Mirrors :class:`~pantr.bspline.SpanwiseElementExtraction`: it is constructed from a
space and a ``target`` reference basis, caches the single-level per-level extractions,
and exposes per-element operators via :meth:`operator`. Because hierarchical
refinement introduces a non-constant number of active functions per cell (and the
hierarchical basis is not of tensor-product structure), the operators are ragged
across cells; there is consequently no constant-shape ``tabulate`` / ``ops_1d``.
For a cell with ``K = active_basis(cid).size`` active functions, degree ``p``, and
dimension ``d`` (so ``n = (p + 1) ** d`` single-level functions on the cell):
- :meth:`multilevel_operator` returns :math:`M^\epsilon` of shape ``(K, n)`` mapping
the level-``L`` tensor-product B-splines on the cell to the active hierarchical
functions (independent of ``target``).
- :meth:`operator` returns :math:`C^\epsilon = M^\epsilon E^\epsilon` of shape
``(K, n)`` mapping the ``target`` reference basis (Bernstein on :math:`[0, 1]^d`
for ``"bezier"``) to the active hierarchical functions.

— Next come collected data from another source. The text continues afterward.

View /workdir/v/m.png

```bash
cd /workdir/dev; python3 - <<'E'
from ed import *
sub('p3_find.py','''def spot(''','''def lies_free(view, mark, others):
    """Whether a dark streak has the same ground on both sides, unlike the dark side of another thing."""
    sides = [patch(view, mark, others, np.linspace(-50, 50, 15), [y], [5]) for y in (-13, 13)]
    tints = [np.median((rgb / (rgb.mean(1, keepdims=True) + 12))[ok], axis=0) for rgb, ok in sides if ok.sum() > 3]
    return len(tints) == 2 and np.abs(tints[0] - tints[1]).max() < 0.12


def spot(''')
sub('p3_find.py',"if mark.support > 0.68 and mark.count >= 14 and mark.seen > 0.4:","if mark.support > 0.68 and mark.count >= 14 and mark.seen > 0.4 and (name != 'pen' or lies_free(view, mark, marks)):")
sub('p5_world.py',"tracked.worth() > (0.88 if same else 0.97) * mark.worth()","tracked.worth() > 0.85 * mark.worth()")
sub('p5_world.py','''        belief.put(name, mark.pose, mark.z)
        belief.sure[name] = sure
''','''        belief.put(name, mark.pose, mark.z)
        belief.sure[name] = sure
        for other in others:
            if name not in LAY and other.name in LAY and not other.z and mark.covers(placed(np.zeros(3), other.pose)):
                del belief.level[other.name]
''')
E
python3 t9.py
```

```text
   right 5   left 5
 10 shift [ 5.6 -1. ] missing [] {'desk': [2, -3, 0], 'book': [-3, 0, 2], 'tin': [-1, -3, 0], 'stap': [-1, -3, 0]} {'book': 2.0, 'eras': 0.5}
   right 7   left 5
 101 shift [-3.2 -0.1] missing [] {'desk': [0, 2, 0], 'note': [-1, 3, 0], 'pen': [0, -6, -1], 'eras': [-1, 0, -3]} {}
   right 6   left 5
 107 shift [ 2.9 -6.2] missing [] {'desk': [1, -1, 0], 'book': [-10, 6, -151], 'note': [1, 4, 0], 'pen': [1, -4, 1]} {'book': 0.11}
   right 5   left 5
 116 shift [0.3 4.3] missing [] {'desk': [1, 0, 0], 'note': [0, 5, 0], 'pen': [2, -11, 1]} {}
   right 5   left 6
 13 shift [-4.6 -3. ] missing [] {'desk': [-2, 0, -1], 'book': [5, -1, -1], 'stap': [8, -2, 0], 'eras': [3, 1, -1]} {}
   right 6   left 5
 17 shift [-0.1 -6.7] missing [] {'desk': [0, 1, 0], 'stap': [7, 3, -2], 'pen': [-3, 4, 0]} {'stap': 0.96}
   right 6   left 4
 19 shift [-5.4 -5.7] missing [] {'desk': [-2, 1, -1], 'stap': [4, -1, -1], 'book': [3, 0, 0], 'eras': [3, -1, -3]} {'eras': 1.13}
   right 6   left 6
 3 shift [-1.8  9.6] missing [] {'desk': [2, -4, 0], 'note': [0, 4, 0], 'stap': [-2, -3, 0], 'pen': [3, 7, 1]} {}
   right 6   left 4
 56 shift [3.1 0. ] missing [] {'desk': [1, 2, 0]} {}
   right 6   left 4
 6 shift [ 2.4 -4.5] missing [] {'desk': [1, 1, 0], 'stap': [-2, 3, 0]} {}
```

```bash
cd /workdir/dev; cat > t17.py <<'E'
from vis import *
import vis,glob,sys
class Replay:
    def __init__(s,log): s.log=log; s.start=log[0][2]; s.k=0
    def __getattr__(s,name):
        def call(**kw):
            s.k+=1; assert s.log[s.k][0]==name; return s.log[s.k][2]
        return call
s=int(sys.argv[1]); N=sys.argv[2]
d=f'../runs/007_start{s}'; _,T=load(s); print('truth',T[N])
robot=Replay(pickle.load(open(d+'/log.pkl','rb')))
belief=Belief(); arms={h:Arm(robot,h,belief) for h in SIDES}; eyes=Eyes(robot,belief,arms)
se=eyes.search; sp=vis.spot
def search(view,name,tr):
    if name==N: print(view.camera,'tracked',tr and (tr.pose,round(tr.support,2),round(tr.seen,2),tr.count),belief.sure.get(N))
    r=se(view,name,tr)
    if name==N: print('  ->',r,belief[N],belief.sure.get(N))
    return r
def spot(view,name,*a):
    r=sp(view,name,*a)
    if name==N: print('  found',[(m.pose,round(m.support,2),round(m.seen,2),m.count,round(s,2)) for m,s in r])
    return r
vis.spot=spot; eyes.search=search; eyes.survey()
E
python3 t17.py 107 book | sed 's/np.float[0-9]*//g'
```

The operators' rows are ordered as :meth:`active_basis` (sorted global dof).
References:
Multi-level Bézier extraction for hierarchical local refinement
:cite:p:`dangella2018multilevel`.
Attributes:
_space (THBSplineSpace): The hierarchical space being extracted.
_target (Target): The single-level reference basis tag.
_oslo (tuple[tuple[npt.NDArray[np.float64], ...], ...]): Cached per-level,
per-direction two-scale (Oslo) matrices; ``_oslo[m][k]`` maps level ``m``
to level ``m+1`` in direction ``k``.
_ext (dict[int, SpanwiseElementExtraction]): Cache of per-level single-level
extractions, built lazily.
_coeffs_cache (dict[tuple[int, tuple[int, ...], int], tuple[tuple[int, ...],
npt.NDArray[np.float64]]]): Memoized ``_element_coeffs`` results keyed
by ``(origin_level, multi, target_level)``. A hierarchical function's
coefficients in a finer level's basis are independent of the cell, but a
function's support covers up to ``(p + 1) ** d`` cells per level, so the
per-cell operators would otherwise recompute each entry many times.
Cached coefficient arrays are frozen read-only.
"""
__slots__ = ("_coeffs_cache", "_ext", "_oslo", "_space", "_target")
[docs]
def __init__(self, space: THBSplineSpace, target: Target = "bezier") -> None:
"""Create a multi-level extraction for a hierarchical space.
Args:
space (THBSplineSpace): The truncated (or non-truncated) hierarchical space.
target (Target): Single-level reference basis, one of ``"bezier"``,
``"lagrange"``, ``"cardinal"``. Defaults to ``"bezier"``.
Raises:
TypeError: If ``space`` is not a :class:`THBSplineSpace`.
ValueError: If ``target`` is not a recognized tag.
"""
if not isinstance(space, THBSplineSpace):
raise TypeError(f"space must be a THBSplineSpace; got {type(space).__name__!r}.")
if target not in get_args(Target):
valid = ", ".join(repr(v) for v in get_args(Target))
raise ValueError(f"Unknown target {target!r}; expected one of {valid}.")
self._space = space
self._target = target
self._oslo = space._build_oslo_matrices()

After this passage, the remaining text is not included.